What Anthropic, Amazon, and Apple are changing about the corporate newsroom

Something interesting is happening in corporate comms, and big tech is leading the way.

Headshot of Karen Robinson

Storytelling is firmly back on the agenda. You can see it in hiring patterns, in conversations on LinkedIn and X, and in the growing number of high-paid editorial roles across tech giants and other large companies.

But more importantly, you can see it in the work itself.

Anthropic’s recent feature on what 81,000 people want from AI is a good example. Rather than publishing a report or blog post, the company created an interactive story with animated visuals drawn from the playbook of leading data storytelling teams.

While much of the coverage has focused on the methodology — using AI to both collect and synthesise the data — the format of the report is a key part of the innovation. It turns a messy mass of quotes and data into something tactile you genuinely want to spend time with.

Anthropic, more than most, understands that as AI accelerates the blandification of content, standing out means doing something genuinely distinctive.

Anthropic is doing it well, but it’s not an outlier.

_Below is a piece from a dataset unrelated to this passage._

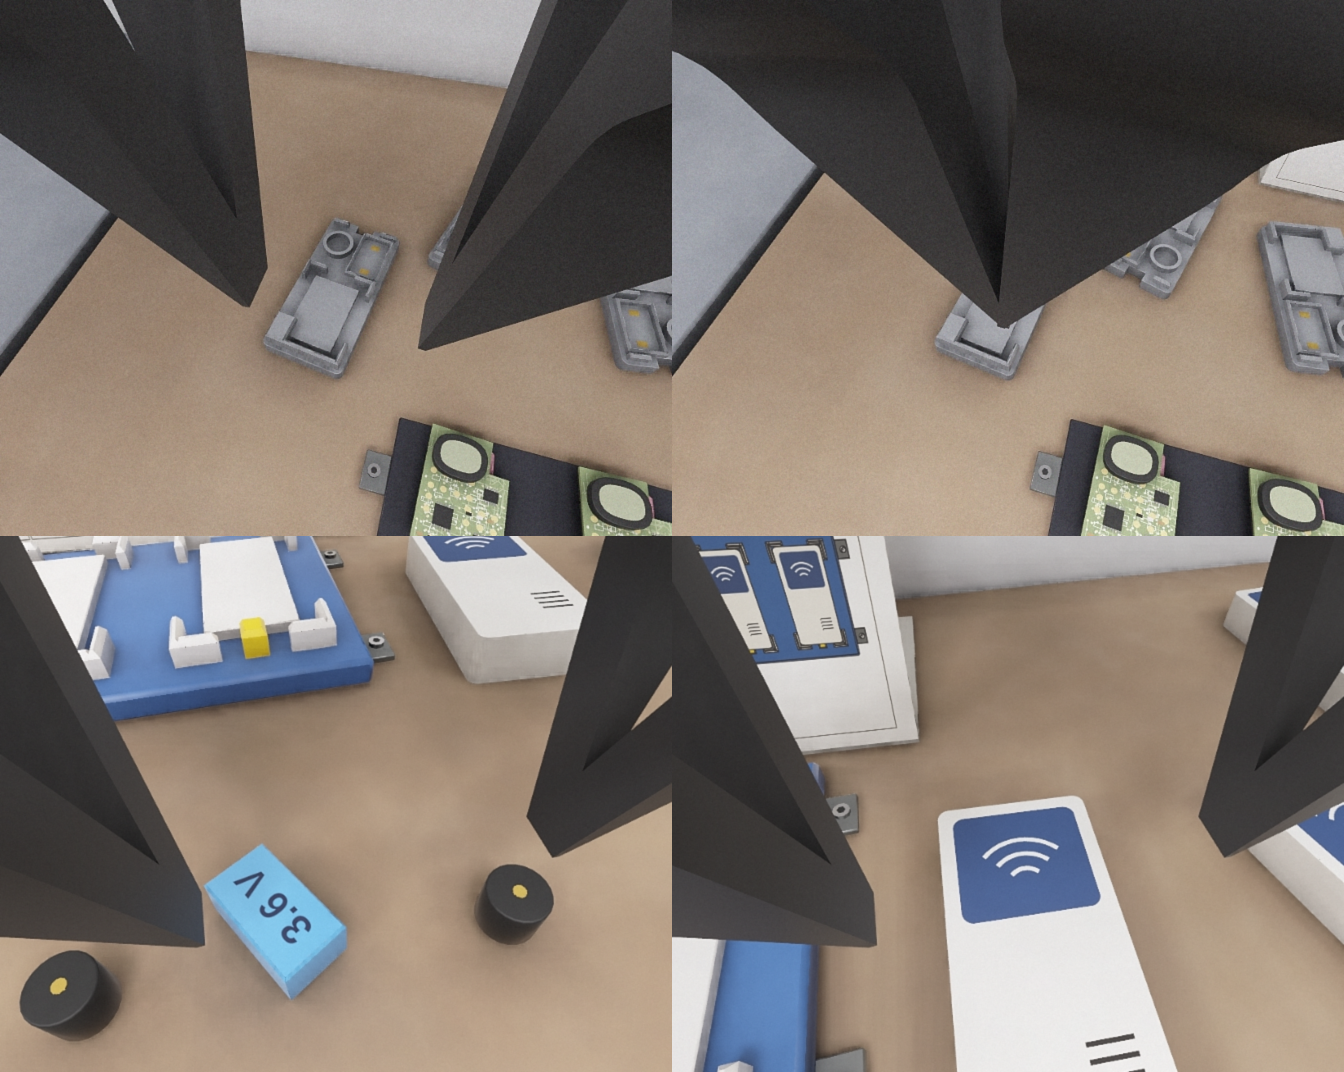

Amazon has been building a library of stories on its Amazon News site, Apple publishes Newsroom articles that read like editorial features, and Airbnb, Google and Microsoft have been playing in the space for some time.

This points to a broader shift: the corporate newsroom is becoming a place to publish flagship stories alongside routine updates.

From updates to stories

Corporate newsrooms have traditionally been used to publish day-to-day news and announcements.

That still exists. But some companies now use the same space to publish more substantial work.

This shift requires different inputs. Brands are hiring senior narrative leadership to shape how they communicate, and outputs like Anthropic's interactive feature reflect that investment.

This isn’t a new conversation

There has already been a lot of discussion about this shift.

Most of it focuses on hiring. The rise of storyteller roles and the salaries attached to them has been widely shared. Mentions of storytelling in U.S. LinkedIn job postings roughly doubled in 2025, reaching about 50,000 roles in marketing and more than 20,000 in media and communications. But that’s only part of the picture.

Screenshot from a Business Insider article: The hottest job in tech: Writing words.

The more useful signal is the work itself — what these roles are producing, and where it’s being published.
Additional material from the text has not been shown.